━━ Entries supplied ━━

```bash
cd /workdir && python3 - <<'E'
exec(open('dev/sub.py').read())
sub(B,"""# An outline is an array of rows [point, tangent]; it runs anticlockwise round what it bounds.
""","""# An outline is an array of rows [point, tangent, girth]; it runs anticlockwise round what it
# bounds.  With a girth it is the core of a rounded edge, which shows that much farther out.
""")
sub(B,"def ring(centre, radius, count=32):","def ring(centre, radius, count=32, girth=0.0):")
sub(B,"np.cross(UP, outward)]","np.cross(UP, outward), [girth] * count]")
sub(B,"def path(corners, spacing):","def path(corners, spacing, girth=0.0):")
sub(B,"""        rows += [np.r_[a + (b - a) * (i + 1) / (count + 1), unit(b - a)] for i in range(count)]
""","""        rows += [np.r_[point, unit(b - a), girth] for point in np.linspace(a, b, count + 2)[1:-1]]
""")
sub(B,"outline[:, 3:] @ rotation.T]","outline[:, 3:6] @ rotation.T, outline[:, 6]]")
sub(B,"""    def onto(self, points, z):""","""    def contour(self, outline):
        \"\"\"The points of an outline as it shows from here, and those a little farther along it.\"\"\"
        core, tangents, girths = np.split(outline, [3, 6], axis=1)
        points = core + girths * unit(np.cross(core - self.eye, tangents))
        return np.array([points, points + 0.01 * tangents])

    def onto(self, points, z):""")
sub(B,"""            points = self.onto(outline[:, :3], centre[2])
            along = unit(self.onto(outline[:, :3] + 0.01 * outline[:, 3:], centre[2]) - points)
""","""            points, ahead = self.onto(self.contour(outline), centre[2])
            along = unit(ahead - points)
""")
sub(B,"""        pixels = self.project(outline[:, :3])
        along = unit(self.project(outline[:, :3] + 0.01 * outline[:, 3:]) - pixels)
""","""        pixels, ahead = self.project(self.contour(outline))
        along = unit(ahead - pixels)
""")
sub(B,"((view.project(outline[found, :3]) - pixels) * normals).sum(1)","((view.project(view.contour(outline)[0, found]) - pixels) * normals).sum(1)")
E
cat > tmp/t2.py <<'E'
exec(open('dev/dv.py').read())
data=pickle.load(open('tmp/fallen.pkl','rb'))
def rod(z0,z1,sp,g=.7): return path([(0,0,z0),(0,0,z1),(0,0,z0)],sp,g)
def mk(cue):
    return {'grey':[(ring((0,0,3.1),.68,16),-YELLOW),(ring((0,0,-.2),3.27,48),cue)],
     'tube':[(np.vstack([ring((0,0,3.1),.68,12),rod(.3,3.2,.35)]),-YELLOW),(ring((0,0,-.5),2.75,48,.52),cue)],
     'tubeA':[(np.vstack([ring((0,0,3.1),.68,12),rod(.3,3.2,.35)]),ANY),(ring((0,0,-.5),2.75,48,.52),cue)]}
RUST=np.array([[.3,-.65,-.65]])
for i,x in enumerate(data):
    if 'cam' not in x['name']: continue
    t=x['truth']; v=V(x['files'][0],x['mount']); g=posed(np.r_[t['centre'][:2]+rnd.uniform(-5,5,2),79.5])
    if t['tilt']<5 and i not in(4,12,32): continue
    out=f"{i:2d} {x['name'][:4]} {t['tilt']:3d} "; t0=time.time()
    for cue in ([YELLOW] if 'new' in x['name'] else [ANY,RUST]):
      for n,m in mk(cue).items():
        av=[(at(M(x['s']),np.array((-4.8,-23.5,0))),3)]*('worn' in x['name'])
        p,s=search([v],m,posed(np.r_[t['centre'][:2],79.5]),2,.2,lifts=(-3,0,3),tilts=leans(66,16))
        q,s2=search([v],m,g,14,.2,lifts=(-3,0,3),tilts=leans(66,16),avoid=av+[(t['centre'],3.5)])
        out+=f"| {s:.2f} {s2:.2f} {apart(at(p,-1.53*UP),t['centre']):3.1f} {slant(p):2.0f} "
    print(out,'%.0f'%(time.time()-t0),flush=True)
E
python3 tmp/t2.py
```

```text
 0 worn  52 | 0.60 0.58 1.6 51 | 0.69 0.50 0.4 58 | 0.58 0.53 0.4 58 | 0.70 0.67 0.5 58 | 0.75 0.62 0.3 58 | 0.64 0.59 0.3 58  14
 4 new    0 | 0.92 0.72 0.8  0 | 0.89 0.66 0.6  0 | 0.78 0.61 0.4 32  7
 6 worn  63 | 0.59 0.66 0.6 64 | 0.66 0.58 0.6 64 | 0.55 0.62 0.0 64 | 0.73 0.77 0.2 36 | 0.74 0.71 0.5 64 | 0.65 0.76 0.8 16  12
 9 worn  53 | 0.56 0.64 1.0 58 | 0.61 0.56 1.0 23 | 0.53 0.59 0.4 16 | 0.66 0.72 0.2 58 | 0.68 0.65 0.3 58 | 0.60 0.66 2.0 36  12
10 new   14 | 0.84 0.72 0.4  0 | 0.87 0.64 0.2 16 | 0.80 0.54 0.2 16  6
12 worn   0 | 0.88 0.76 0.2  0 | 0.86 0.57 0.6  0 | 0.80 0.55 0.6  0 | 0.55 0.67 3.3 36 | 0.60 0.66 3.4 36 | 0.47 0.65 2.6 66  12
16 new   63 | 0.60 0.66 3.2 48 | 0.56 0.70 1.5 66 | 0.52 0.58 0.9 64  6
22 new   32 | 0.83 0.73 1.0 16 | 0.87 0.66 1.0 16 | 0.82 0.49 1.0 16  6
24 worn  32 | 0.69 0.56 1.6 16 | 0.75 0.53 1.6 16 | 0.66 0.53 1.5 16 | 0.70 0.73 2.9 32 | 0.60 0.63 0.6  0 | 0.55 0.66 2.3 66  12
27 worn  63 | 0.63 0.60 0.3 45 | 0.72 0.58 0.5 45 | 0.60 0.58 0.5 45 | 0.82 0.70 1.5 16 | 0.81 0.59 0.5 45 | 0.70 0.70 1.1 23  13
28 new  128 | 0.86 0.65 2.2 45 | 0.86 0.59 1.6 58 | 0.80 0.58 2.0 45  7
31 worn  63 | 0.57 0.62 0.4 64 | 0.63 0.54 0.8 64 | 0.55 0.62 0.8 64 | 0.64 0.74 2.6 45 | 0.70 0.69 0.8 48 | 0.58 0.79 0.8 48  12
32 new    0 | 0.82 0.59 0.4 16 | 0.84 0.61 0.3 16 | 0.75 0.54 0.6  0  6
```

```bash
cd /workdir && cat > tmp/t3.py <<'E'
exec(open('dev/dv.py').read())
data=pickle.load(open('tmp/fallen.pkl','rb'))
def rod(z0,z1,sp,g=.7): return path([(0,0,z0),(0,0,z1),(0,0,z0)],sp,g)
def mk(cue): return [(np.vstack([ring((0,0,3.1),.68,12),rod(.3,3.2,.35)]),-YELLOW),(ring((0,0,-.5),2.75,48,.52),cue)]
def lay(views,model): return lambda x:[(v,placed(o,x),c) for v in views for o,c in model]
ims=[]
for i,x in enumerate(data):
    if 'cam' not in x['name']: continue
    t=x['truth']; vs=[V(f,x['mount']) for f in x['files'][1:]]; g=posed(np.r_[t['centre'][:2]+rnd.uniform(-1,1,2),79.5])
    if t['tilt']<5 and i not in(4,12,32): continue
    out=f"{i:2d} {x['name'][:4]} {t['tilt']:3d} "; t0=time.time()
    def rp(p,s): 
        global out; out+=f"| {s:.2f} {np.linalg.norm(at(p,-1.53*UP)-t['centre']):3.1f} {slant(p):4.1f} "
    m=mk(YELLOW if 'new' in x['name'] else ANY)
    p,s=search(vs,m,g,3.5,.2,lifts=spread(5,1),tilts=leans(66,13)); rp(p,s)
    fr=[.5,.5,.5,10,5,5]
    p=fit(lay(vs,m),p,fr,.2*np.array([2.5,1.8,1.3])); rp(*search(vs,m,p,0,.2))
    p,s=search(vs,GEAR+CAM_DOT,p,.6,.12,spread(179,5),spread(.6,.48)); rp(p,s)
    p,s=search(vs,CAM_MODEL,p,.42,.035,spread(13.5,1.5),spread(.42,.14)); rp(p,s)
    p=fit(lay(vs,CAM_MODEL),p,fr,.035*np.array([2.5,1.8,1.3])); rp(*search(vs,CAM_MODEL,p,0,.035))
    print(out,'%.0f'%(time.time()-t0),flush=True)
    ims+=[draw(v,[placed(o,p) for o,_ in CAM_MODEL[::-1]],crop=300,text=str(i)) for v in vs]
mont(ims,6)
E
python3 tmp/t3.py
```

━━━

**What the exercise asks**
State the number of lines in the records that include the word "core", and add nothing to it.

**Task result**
3